CASE STUDIES ON RUBENS BY SLAWOMIR ELSNER

Zweifellos faszinieren die kühnen Bildwelten von Peter Paul Rubens (1577–1640) bis heute und einzelne von ihnen haben nichts von ihrer Aktualität verloren. Kein zweites seiner Porträts führt uns dies so eindringlich vor Augen wie die um 1609/10 entstandene und sehr privat anmutende Geißblattlaube, in der sich Isabella Brant und Peter Paul Rubens als einander zugewandtes Hochzeitpaar zu erkennen geben – eine selbstbewusste und demonstrative Behauptung einer idealen bürgerlichen Verbindung zwischen ebenbürtigen Partnern in einer vorbürgerlichen Gesellschaft.

Der Zeichner Slawomir Elsner (*1976) richtet seinen forschenden Blick auf dieses Meisterwerk des flämischen Barocks, einen wahren Publikumsliebling der Alten Pinakothek, um es in der Pinakothek der Moderne in seinem Projekt Case Studies on Rubens künstlerisch zu befragen. In einer Suite von 17 graphischen Paraphrasen – jeweils in der beeindruckenden Größe des Gemäldes von 178 × 136,5 Zentimetern – wirft er, einer empirischen Fallstudie gleich, die Frage nach der Relevanz und der Bedeutung des Originals auf. In seinen zeichnerisch-analytischen Recherchen geht er so weit, das Motiv vor unseren Augen als Erinnerung zwischen Bild und Abbild immer wieder neu und anders zu evozieren und unser Wahrnehmungs- und Erinnerungsvermögen an Rubens’ Gemälde herauszufordern.
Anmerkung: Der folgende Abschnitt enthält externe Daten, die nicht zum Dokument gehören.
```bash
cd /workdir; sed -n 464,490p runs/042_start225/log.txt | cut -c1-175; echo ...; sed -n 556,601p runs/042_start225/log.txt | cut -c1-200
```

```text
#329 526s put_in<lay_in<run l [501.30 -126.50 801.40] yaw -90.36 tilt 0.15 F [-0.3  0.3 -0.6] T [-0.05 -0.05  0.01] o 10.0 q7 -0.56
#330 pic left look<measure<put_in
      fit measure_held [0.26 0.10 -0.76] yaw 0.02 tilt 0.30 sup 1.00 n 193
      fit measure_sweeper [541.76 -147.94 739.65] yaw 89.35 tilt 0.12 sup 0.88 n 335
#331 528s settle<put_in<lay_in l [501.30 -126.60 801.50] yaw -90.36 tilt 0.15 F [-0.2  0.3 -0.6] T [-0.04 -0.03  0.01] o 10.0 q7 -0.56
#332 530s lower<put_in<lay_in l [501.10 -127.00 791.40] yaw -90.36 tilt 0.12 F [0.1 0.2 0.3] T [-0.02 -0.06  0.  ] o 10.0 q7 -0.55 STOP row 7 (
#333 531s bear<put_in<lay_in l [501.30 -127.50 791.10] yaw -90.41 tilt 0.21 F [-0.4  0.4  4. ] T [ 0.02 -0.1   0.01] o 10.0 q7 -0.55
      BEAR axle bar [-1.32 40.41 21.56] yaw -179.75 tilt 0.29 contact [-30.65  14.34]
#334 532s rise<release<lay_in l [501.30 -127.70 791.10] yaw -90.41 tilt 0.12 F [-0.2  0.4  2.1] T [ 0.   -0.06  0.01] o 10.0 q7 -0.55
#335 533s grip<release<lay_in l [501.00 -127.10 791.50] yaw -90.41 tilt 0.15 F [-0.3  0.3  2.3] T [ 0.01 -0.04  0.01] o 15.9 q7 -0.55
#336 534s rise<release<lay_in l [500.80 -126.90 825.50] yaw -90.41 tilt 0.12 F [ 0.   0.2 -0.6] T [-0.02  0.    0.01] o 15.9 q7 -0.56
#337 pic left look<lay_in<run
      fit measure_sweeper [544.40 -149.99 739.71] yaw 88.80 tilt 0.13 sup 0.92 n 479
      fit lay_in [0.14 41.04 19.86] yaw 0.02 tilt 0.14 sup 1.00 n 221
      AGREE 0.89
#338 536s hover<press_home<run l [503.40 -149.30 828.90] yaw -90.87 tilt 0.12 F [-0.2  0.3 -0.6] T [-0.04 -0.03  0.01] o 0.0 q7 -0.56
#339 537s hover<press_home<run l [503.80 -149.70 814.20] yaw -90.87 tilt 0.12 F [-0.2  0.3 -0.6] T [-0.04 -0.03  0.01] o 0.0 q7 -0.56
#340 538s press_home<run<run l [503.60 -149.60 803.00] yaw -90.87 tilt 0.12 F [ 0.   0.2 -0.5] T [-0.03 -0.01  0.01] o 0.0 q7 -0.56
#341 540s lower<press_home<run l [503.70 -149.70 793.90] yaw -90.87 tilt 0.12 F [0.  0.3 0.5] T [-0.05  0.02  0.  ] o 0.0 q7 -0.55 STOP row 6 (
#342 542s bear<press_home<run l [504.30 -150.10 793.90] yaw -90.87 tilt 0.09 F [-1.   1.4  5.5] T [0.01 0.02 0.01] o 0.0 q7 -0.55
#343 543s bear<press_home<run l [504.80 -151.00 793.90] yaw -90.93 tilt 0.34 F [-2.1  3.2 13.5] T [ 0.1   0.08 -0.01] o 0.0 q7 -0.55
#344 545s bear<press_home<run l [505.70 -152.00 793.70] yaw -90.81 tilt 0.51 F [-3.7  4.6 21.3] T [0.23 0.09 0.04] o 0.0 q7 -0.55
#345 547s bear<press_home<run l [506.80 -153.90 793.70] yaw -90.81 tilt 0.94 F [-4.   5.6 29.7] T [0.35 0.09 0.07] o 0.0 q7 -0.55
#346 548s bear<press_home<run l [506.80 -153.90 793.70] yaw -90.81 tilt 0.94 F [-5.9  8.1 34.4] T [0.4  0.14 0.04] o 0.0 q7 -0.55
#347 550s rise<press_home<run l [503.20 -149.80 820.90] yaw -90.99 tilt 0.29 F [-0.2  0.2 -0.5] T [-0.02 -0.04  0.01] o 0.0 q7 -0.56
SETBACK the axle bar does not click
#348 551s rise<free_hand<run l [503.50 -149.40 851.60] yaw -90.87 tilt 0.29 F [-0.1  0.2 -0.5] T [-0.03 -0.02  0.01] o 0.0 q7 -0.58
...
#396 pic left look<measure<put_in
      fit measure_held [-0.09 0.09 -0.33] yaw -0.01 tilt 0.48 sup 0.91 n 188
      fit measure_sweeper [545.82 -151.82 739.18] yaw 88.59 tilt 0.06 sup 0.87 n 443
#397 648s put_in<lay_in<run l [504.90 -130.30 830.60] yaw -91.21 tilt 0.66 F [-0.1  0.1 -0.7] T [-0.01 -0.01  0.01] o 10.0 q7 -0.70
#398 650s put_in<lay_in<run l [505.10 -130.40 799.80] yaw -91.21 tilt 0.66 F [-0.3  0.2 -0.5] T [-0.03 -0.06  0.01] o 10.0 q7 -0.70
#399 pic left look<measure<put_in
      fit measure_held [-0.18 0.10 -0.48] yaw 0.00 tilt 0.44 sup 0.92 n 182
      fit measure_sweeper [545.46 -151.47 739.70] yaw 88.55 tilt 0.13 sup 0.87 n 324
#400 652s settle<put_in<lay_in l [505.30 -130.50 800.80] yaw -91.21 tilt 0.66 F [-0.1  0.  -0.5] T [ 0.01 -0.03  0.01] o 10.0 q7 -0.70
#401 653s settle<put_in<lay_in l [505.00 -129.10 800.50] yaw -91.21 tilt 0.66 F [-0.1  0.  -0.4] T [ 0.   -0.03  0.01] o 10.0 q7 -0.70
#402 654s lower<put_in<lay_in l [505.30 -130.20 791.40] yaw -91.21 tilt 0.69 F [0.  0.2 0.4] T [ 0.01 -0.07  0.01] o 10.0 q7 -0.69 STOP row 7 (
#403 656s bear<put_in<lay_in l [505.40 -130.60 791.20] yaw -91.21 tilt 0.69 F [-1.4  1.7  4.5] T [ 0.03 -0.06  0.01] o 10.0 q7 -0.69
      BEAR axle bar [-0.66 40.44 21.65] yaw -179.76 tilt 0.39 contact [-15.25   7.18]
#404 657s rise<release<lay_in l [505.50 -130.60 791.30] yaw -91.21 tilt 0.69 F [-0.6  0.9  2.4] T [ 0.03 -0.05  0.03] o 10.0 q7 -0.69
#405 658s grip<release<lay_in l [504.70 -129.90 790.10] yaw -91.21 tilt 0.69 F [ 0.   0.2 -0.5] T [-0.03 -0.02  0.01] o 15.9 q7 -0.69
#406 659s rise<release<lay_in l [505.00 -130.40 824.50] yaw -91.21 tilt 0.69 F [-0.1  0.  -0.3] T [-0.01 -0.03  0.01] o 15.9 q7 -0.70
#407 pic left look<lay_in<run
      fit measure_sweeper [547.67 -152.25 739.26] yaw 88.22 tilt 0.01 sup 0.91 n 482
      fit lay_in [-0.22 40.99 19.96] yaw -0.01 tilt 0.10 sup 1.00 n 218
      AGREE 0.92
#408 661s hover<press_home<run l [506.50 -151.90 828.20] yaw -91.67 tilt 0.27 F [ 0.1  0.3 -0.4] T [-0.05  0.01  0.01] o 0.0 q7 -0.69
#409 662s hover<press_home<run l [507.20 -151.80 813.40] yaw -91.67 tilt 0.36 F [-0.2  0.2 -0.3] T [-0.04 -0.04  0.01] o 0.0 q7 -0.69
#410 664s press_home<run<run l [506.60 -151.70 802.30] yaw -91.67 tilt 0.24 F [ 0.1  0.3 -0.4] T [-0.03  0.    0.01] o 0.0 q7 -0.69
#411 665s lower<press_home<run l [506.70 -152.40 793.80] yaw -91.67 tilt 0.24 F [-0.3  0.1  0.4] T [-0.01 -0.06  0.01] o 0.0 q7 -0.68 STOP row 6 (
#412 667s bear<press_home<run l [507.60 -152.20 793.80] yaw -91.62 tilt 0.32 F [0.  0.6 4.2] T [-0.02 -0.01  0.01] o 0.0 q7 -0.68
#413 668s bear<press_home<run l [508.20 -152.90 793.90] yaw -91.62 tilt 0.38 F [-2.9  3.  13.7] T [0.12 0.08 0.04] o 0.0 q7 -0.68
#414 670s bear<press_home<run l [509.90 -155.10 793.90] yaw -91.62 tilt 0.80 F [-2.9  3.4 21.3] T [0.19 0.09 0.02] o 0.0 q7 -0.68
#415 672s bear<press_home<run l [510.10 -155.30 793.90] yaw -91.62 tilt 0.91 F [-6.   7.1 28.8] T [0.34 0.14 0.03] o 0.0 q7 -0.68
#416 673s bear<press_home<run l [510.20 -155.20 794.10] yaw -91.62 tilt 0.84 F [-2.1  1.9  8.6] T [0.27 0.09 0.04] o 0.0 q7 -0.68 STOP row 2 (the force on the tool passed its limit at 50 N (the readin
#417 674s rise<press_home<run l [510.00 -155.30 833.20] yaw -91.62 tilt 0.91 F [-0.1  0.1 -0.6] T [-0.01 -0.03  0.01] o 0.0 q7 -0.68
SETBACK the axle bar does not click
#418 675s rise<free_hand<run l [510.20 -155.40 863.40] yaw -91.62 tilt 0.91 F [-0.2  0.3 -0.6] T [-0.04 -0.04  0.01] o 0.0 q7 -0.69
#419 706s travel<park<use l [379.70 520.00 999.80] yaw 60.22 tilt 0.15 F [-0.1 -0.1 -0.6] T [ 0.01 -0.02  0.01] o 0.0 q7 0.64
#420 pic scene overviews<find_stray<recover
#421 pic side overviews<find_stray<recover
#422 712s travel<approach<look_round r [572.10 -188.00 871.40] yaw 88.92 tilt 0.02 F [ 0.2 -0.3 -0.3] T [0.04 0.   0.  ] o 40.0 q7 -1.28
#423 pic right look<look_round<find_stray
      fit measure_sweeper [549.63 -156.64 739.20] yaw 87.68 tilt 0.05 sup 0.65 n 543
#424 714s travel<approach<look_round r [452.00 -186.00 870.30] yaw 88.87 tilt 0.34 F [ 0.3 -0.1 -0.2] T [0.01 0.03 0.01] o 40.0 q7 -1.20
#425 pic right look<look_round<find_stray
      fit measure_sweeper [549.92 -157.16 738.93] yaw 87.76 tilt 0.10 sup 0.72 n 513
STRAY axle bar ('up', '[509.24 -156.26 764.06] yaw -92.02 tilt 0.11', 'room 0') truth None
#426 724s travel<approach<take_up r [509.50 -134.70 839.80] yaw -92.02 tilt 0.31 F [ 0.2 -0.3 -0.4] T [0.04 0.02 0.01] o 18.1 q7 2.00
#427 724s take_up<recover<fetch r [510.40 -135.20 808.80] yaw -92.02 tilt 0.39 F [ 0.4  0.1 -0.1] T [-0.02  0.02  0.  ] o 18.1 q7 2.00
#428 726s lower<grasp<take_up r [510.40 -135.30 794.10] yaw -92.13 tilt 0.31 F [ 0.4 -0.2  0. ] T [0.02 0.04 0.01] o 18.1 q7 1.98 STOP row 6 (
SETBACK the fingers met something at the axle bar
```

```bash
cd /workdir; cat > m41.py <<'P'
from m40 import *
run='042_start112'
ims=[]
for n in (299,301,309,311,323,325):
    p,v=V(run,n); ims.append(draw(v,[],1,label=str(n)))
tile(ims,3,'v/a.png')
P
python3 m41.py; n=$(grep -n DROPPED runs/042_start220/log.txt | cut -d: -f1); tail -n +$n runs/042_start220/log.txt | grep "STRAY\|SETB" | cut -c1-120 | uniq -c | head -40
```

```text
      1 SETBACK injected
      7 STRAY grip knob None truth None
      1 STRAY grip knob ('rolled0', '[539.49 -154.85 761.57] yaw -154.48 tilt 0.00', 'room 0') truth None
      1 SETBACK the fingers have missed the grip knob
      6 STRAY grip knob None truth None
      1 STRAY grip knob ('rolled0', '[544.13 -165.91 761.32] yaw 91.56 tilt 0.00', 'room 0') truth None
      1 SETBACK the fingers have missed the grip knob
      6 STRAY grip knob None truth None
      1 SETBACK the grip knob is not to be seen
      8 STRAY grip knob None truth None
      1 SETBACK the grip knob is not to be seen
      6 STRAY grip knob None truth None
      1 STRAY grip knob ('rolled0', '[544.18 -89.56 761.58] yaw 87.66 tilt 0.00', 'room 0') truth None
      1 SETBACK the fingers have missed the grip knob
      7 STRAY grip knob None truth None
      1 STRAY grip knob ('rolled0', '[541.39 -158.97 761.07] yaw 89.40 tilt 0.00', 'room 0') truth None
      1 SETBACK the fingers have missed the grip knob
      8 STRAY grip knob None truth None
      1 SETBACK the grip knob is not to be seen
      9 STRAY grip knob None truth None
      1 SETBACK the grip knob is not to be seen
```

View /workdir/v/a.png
Scheinbar spielerisch zitiert er auf einzelnen Blättern historische Reproduktionstechniken und erschafft das Gemälde, die Qualitäten der jeweiligen Technik suggerierend, jedes Mal überraschend neu. Künstlerisch interessiert ihn das historische Bemühen, einzigartige Meisterwerke durch adäquate Formen der Reproduktion im Bildgedächtnis zu halten, immer in dem Bewusstsein, sich dem Original nur abstrahierend annähern zu können. Mit jeder Neuschöpfung stellt sich die Frage, was jenseits der Erinnerung an das Original der ästhetische Mehrwert der jeweiligen Paraphrase sein kann, welches neue sinnliche Erlebnis sich einstellt und ob Sehen und Erinnern nicht auch eine geistige Auseinandersetzung sind, bei der das Phänomen der Abstraktion in der Natur der Sache liegt.

Schlussendlich laufen seine virtuos formulierten künstlerischen »Fallstudien« darauf hinaus, uns im Zeitalter einer nie da gewesenen Bilderflut die Frage zu stellen, welche Kunstwerke in unserem persönlichen Bilderschatz bewahrt werden und auf unser Verständnis der Welt einwirken. Auf welche Weise und weshalb spricht uns ein historisches Bild vom Rang der Geißblattlaube an, was memorieren wir nach einem Besuch im Museum und welches Eigenleben führt das Bild in unserer Erinnerung? Jetzt schon lässt sich sagen, dass Slawomir Elsners Case Studies on Rubens ein analoges Bildabenteuer und Sehvergnügen herausfordern und gleichermaßen zu einem Museumsbesuch in der Pinakothek der Moderne wie in der Alten Pinakothek einladen.